L’examen de 46 projets Big Data nous a permis d’identifier 11 modèles d’affaires différents. Nous les avons classés en 5 catégories de business model selon les similitudes qu’ils présentent. La première catégorie regroupe des projets dont la finalité d’usage est d’améliorer la connaissance de l’entreprise. Pour les deuxième et troisième catégories, il s’agit d’automatiser des processus de l’entreprise. La quatrième catégorie vise à aider les employés dans la prise de décision. Pour ces quatre premières catégories, les solutions Big Data sont destinées à un usage interne.
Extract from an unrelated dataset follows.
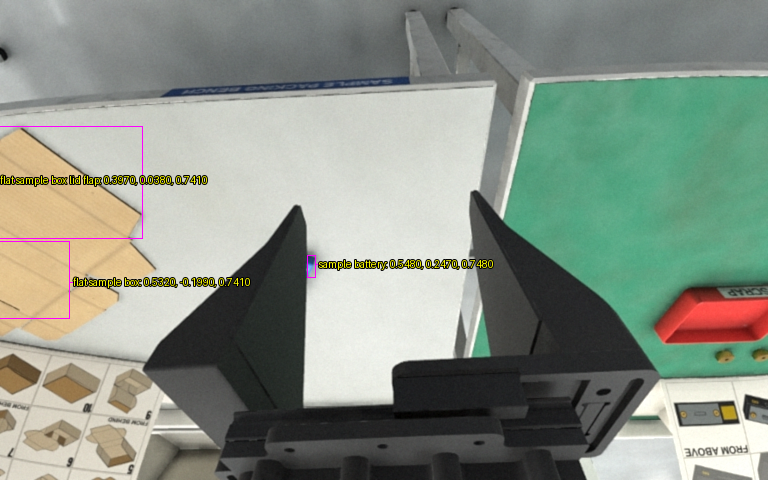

La catégorie 5, constituée de « plateformes », se distingue par des offres de produits et services innovantes (Uber ou Blablacar par exemple).

En identifiant 5 catégories de modèles d’affaires des projets du Big Data, nous espérons avoir contribué à la clarification de la question de la valorisation de tels projets. Il nous restera à tester cette typologie sur un échantillon plus important, et d’en mieux dégager les implications managériales.